China Should Move To Two-Child Policy- Report

China should immediately end its one-child policy and instead adopt a two-child scheme, a foundation with close links to the highest levels of the Communist party has said.
The report from the China Development Research Foundation set a three-year deadline to phase in the reform.
The authors of the report are perhaps the most significant voices yet in the growing chorus for China to rethink its one-child policy.
"We have been discussing the one-child policy since 2000," said Li Jiamin, a specialist in population studies at Nankai university, and one of the co-authors of the study. "It is just a matter of finding the right solution. Making the jump to two children is only a matter of time now."
He added: "If China sticks to the one-child policy, we are looking at a situation as bad as the one in southern Europe. Old people will make up a third of the population by 2050."
Another co-author, Cui Fang, is an economist who heads the Population and Development department of the Chinese Academy of Social Sciences. Mr Cui has lectured several members of the ruling Politburo Standing Committee.

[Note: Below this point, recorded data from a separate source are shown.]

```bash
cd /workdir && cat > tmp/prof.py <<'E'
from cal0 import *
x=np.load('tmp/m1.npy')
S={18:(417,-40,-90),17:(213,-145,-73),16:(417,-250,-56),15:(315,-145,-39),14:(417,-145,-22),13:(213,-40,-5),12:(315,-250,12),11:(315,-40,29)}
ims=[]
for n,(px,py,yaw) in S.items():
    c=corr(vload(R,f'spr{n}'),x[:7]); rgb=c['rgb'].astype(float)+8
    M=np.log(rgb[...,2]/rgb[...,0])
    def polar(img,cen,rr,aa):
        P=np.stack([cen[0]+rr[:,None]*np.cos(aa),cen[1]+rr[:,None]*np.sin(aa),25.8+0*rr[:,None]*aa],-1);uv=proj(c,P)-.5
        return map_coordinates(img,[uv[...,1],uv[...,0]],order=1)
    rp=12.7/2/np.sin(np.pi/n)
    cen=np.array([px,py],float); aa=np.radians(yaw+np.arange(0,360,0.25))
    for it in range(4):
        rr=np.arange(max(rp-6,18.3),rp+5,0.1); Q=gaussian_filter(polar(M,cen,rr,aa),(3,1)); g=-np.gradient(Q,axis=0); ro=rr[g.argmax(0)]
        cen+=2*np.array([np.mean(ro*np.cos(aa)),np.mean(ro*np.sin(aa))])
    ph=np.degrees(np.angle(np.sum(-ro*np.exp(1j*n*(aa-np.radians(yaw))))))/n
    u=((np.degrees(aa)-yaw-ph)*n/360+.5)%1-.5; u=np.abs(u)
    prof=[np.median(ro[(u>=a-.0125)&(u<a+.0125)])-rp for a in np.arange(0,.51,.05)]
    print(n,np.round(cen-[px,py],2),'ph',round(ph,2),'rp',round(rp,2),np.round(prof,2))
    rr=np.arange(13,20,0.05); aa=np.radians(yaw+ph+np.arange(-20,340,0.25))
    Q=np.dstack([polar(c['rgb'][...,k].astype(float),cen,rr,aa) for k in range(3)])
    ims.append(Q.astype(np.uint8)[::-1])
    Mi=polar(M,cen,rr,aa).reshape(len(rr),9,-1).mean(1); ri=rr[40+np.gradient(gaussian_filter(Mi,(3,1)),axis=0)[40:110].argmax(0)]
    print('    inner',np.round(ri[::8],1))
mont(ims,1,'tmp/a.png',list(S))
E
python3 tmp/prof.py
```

Prof Cui said he was unable to comment because the report had leaked out ahead of the 18th Communist Party Congress, the highly sensitive moment when China will unveil a new set of leaders for the first time in a decade.
He said discussion of family planning at such a time is frowned upon, and that the report was supposed to emerge in ten days time.
However, in March, he argued that the government should keep the promise it made to the public three decades ago, when it introduced the one-child policy.
"They said if the circumstances changed, so would the policy. We should stay consistent to that and realise this promise," he said.
"In the past, family planning was important for our national development, but now the country has changed and the decision about how many children to have should be given back to families," he added.
The sacrifices made by Chinese families under the one-child policy have had an enormous impact, not only on China's resources but on the world. The Chinese population has been reduced by between 100 million and 400 million, according to various estimates.
However, the new study argues that bringing the policy to an end will not unleash a huge population boom.
It pointed to four experimental areas in northern and central China which had their family planning controls lifted in 1985.
"All these areas had low population growth, and the birth rate has been shrinking since 2000. But the gender balance in these areas is better, and so is the age distribution. These areas also have less conflict between the government and the people."
The report admitted, however, that some other experimental areas had seen births spiral "out of control" and had family planning policies reapplied.
Prof Li also said many families who have the right to have a second child under the current policies are choosing not to, perhaps because of the expense. "The effect of making a change will not be significant. This is not a bold policy [that we are suggesting]," he said.
However, he added that the report had not yet generated any feedback from the National Family Planning Commission in Beijing. "They basically feel that it will take more time to change the policy," said Prof Li.